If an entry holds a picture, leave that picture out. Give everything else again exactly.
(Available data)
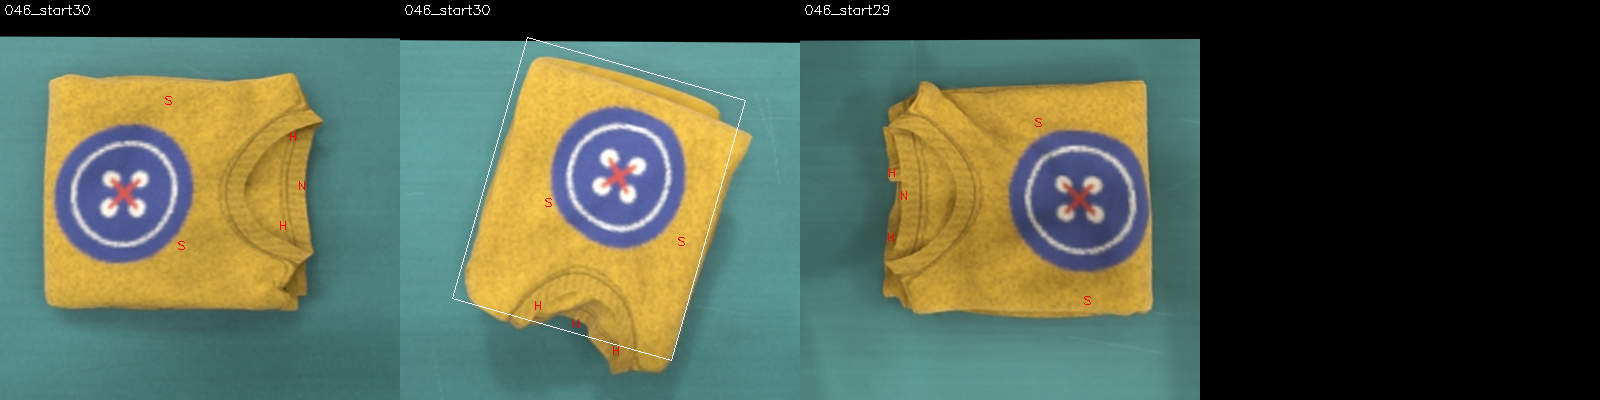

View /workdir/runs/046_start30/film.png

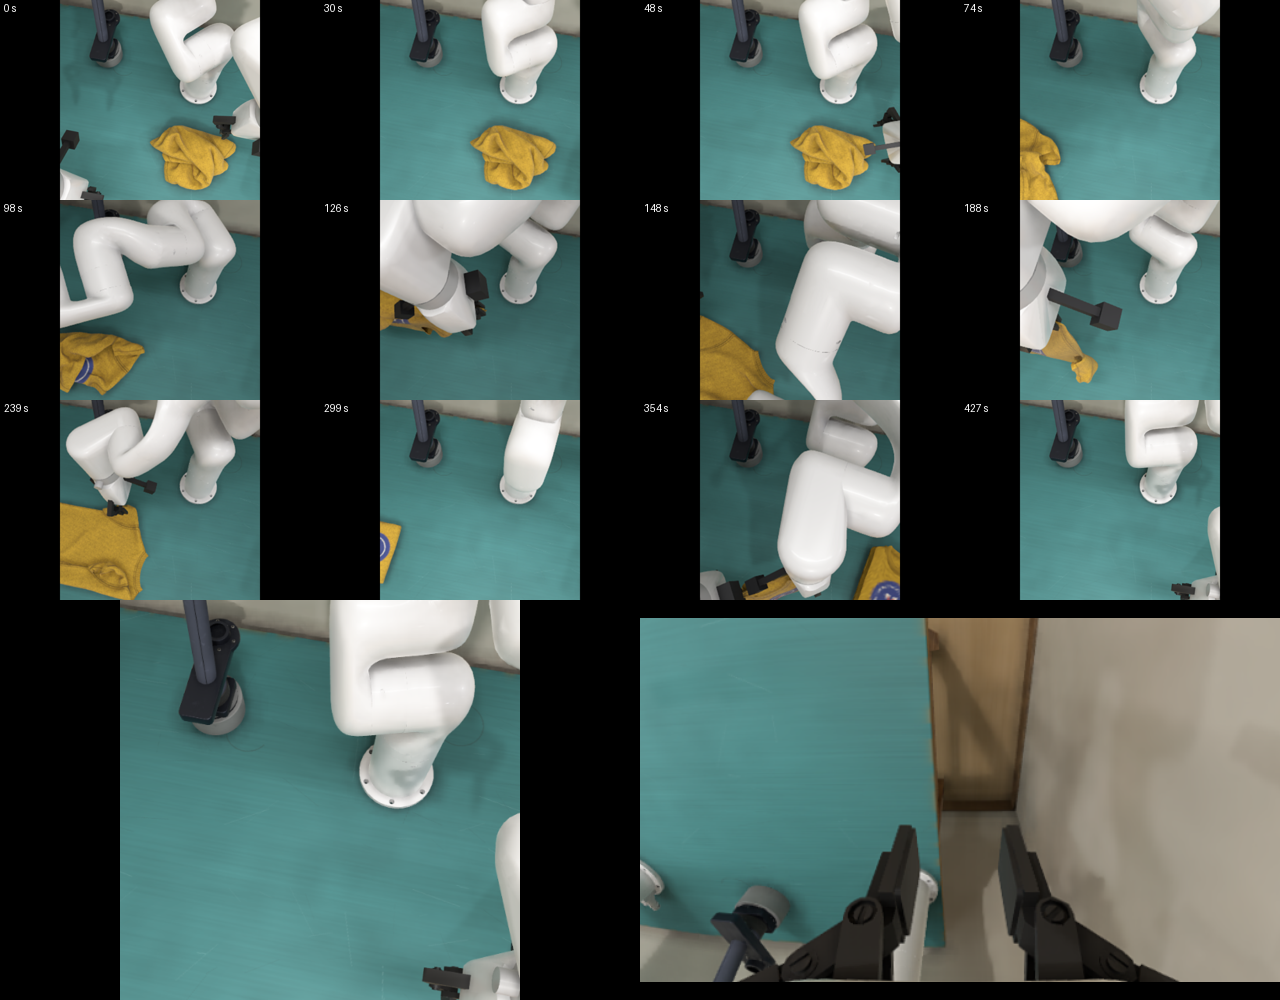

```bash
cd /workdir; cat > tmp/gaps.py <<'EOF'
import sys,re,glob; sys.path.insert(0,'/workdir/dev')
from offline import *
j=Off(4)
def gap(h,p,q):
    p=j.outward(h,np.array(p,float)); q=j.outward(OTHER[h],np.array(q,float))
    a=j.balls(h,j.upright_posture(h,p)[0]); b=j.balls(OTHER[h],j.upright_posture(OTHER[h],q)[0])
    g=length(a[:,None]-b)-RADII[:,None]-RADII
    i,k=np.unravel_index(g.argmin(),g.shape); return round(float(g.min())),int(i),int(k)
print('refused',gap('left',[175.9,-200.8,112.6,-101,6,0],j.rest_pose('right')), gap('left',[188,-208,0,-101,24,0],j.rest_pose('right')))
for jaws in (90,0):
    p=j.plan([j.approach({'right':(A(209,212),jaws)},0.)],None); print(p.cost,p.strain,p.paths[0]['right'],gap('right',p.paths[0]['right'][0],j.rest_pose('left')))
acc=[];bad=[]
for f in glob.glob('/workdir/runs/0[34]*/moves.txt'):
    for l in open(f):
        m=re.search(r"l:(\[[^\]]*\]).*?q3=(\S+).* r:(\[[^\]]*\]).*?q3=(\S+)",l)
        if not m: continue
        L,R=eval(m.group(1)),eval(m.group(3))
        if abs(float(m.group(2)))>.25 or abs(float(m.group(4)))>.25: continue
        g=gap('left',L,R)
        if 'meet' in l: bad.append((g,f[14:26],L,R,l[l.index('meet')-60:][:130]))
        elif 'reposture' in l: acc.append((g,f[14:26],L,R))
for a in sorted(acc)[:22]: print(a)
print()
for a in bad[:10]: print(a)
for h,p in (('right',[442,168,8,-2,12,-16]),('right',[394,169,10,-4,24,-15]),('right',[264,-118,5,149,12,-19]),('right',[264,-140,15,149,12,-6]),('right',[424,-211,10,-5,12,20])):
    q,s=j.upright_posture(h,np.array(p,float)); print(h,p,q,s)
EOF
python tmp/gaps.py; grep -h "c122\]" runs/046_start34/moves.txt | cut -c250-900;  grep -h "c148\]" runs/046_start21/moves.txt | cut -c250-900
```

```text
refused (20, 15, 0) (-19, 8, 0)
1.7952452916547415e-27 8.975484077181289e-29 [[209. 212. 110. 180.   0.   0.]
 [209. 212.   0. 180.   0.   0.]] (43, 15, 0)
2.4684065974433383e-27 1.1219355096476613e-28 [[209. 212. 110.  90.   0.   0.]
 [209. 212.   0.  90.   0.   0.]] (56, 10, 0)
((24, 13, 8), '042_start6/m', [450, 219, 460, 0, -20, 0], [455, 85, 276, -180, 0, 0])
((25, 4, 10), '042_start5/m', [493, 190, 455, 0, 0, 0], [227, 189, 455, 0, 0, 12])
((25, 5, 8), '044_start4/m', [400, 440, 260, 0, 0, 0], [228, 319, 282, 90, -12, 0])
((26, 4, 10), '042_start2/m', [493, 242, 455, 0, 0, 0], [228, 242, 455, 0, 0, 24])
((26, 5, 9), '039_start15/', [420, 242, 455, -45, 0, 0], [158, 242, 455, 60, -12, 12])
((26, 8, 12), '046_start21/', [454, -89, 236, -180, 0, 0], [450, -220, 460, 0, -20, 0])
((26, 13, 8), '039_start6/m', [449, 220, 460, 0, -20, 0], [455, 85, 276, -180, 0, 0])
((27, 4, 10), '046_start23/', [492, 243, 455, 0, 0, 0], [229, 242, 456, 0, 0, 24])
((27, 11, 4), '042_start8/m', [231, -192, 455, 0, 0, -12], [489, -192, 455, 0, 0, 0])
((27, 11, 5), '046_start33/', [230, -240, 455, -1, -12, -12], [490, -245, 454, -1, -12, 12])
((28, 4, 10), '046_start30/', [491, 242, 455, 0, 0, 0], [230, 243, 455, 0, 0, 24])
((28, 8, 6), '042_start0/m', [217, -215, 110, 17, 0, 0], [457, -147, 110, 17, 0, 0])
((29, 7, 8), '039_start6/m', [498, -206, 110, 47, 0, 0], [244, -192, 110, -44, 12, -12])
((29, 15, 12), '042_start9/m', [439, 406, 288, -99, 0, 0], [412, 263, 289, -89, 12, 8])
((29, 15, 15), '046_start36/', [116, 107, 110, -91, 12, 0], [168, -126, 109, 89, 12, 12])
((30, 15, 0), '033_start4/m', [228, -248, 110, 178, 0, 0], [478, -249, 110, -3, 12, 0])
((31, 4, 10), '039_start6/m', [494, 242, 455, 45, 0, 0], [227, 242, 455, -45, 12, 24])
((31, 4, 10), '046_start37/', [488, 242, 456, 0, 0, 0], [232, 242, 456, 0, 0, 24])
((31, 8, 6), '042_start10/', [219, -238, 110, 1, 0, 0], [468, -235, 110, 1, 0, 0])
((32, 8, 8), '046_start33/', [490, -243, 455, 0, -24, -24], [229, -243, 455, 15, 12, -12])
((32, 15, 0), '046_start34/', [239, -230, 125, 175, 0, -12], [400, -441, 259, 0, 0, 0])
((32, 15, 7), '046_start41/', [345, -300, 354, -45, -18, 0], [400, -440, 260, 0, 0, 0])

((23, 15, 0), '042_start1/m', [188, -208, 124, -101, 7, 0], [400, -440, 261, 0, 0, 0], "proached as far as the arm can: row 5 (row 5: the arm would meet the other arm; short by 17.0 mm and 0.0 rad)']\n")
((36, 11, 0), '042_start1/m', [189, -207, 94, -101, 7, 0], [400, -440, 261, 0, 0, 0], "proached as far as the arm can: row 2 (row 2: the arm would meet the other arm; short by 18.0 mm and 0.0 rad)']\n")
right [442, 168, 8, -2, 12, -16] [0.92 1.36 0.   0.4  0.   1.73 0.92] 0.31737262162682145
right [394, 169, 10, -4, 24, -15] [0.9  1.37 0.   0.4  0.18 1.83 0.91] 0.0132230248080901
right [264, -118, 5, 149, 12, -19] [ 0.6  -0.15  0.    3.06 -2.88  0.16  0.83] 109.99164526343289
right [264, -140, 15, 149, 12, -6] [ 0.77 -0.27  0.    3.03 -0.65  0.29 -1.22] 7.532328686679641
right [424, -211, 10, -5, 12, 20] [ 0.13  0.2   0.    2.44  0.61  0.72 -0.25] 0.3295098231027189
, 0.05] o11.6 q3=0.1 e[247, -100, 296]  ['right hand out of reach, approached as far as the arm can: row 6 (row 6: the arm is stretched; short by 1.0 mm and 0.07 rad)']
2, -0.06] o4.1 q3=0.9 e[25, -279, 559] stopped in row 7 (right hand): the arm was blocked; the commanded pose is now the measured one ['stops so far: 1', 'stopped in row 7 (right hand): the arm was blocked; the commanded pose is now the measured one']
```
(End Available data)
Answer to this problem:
View /workdir/runs/046_start30/film.png


```bash
cd /workdir; cat > tmp/gaps.py <<'EOF'
import sys,re,glob; sys.path.insert(0,'/workdir/dev')
from offline import *
j=Off(4)
def gap(h,p,q):
    p=j.outward(h,np.array(p,float)); q=j.outward(OTHER[h],np.array(q,float))
    a=j.balls(h,j.upright_posture(h,p)[0]); b=j.balls(OTHER[h],j.upright_posture(OTHER[h],q)[0])
    g=length(a[:,None]-b)-RADII[:,None]-RADII
    i,k=np.unravel_index(g.argmin(),g.shape); return round(float(g.min())),int(i),int(k)
print('refused',gap('left',[175.9,-200.8,112.6,-101,6,0],j.rest_pose('right')), gap('left',[188,-208,0,-101,24,0],j.rest_pose('right')))
for jaws in (90,0):
    p=j.plan([j.approach({'right':(A(209,212),jaws)},0.)],None); print(p.cost,p.strain,p.paths[0]['right'],gap('right',p.paths[0]['right'][0],j.rest_pose('left')))
acc=[];bad=[]
for f in glob.glob('/workdir/runs/0[34]*/moves.txt'):
    for l in open(f):
        m=re.search(r"l:(\[[^\]]*\]).*?q3=(\S+).* r:(\[[^\]]*\]).*?q3=(\S+)",l)
        if not m: continue
        L,R=eval(m.group(1)),eval(m.group(3))
        if abs(float(m.group(2)))>.25 or abs(float(m.group(4)))>.25: continue
        g=gap('left',L,R)
        if 'meet' in l: bad.append((g,f[14:26],L,R,l[l.index('meet')-60:][:130]))
        elif 'reposture' in l: acc.append((g,f[14:26],L,R))
for a in sorted(acc)[:22]: print(a)
print()
for a in bad[:10]: print(a)
for h,p in (('right',[442,168,8,-2,12,-16]),('right',[394,169,10,-4,24,-15]),('right',[264,-118,5,149,12,-19]),('right',[264,-140,15,149,12,-6]),('right',[424,-211,10,-5,12,20])):
    q,s=j.upright_posture(h,np.array(p,float)); print(h,p,q,s)
EOF
python tmp/gaps.py; grep -h "c122\]" runs/046_start34/moves.txt | cut -c250-900;  grep -h "c148\]" runs/046_start21/moves.txt | cut -c250-900
```

```text
refused (20, 15, 0) (-19, 8, 0)
1.7952452916547415e-27 8.975484077181289e-29 [[209. 212. 110. 180.   0.   0.]
 [209. 212.   0. 180.   0.   0.]] (43, 15, 0)
2.4684065974433383e-27 1.1219355096476613e-28 [[209. 212. 110.  90.   0.   0.]
 [209. 212.   0.  90.   0.   0.]] (56, 10, 0)
((24, 13, 8), '042_start6/m', [450, 219, 460, 0, -20, 0], [455, 85, 276, -180, 0, 0])
((25, 4, 10), '042_start5/m', [493, 190, 455, 0, 0, 0], [227, 189, 455, 0, 0, 12])
((25, 5, 8), '044_start4/m', [400, 440, 260, 0, 0, 0], [228, 319, 282, 90, -12, 0])
((26, 4, 10), '042_start2/m', [493, 242, 455, 0, 0, 0], [228, 242, 455, 0, 0, 24])
((26, 5, 9), '039_start15/', [420, 242, 455, -45, 0, 0], [158, 242, 455, 60, -12, 12])
((26, 8, 12), '046_start21/', [454, -89, 236, -180, 0, 0], [450, -220, 460, 0, -20, 0])
((26, 13, 8), '039_start6/m', [449, 220, 460, 0, -20, 0], [455, 85, 276, -180, 0, 0])
((27, 4, 10), '046_start23/', [492, 243, 455, 0, 0, 0], [229, 242, 456, 0, 0, 24])
((27, 11, 4), '042_start8/m', [231, -192, 455, 0, 0, -12], [489, -192, 455, 0, 0, 0])
((27, 11, 5), '046_start33/', [230, -240, 455, -1, -12, -12], [490, -245, 454, -1, -12, 12])
((28, 4, 10), '046_start30/', [491, 242, 455, 0, 0, 0], [230, 243, 455, 0, 0, 24])
((28, 8, 6), '042_start0/m', [217, -215, 110, 17, 0, 0], [457, -147, 110, 17, 0, 0])
((29, 7, 8), '039_start6/m', [498, -206, 110, 47, 0, 0], [244, -192, 110, -44, 12, -12])
((29, 15, 12), '042_start9/m', [439, 406, 288, -99, 0, 0], [412, 263, 289, -89, 12, 8])
((29, 15, 15), '046_start36/', [116, 107, 110, -91, 12, 0], [168, -126, 109, 89, 12, 12])
((30, 15, 0), '033_start4/m', [228, -248, 110, 178, 0, 0], [478, -249, 110, -3, 12, 0])
((31, 4, 10), '039_start6/m', [494, 242, 455, 45, 0, 0], [227, 242, 455, -45, 12, 24])
((31, 4, 10), '046_start37/', [488, 242, 456, 0, 0, 0], [232, 242, 456, 0, 0, 24])
((31, 8, 6), '042_start10/', [219, -238, 110, 1, 0, 0], [468, -235, 110, 1, 0, 0])
((32, 8, 8), '046_start33/', [490, -243, 455, 0, -24, -24], [229, -243, 455, 15, 12, -12])
((32, 15, 0), '046_start34/', [239, -230, 125, 175, 0, -12], [400, -441, 259, 0, 0, 0])
((32, 15, 7), '046_start41/', [345, -300, 354, -45, -18, 0], [400, -440, 260, 0, 0, 0])

((23, 15, 0), '042_start1/m', [188, -208, 124, -101, 7, 0], [400, -440, 261, 0, 0, 0], "proached as far as the arm can: row 5 (row 5: the arm would meet the other arm; short by 17.0 mm and 0.0 rad)']\n")
((36, 11, 0), '042_start1/m', [189, -207, 94, -101, 7, 0], [400, -440, 261, 0, 0, 0], "proached as far as the arm can: row 2 (row 2: the arm would meet the other arm; short by 18.0 mm and 0.0 rad)']\n")
right [442, 168, 8, -2, 12, -16] [0.92 1.36 0.   0.4  0.   1.73 0.92] 0.31737262162682145
right [394, 169, 10, -4, 24, -15] [0.9  1.37 0.   0.4  0.18 1.83 0.91] 0.0132230248080901
right [264, -118, 5, 149, 12, -19] [ 0.6  -0.15  0.    3.06 -2.88  0.16  0.83] 109.99164526343289
right [264, -140, 15, 149, 12, -6] [ 0.77 -0.27  0.    3.03 -0.65  0.29 -1.22] 7.532328686679641
right [424, -211, 10, -5, 12, 20] [ 0.13  0.2   0.    2.44  0.61  0.72 -0.25] 0.3295098231027189
, 0.05] o11.6 q3=0.1 e[247, -100, 296]  ['right hand out of reach, approached as far as the arm can: row 6 (row 6: the arm is stretched; short by 1.0 mm and 0.07 rad)']
2, -0.06] o4.1 q3=0.9 e[25, -279, 559] stopped in row 7 (right hand): the arm was blocked; the commanded pose is now the measured one ['stops so far: 1', 'stopped in row 7 (right hand): the arm was blocked; the commanded pose is now the measured one']
```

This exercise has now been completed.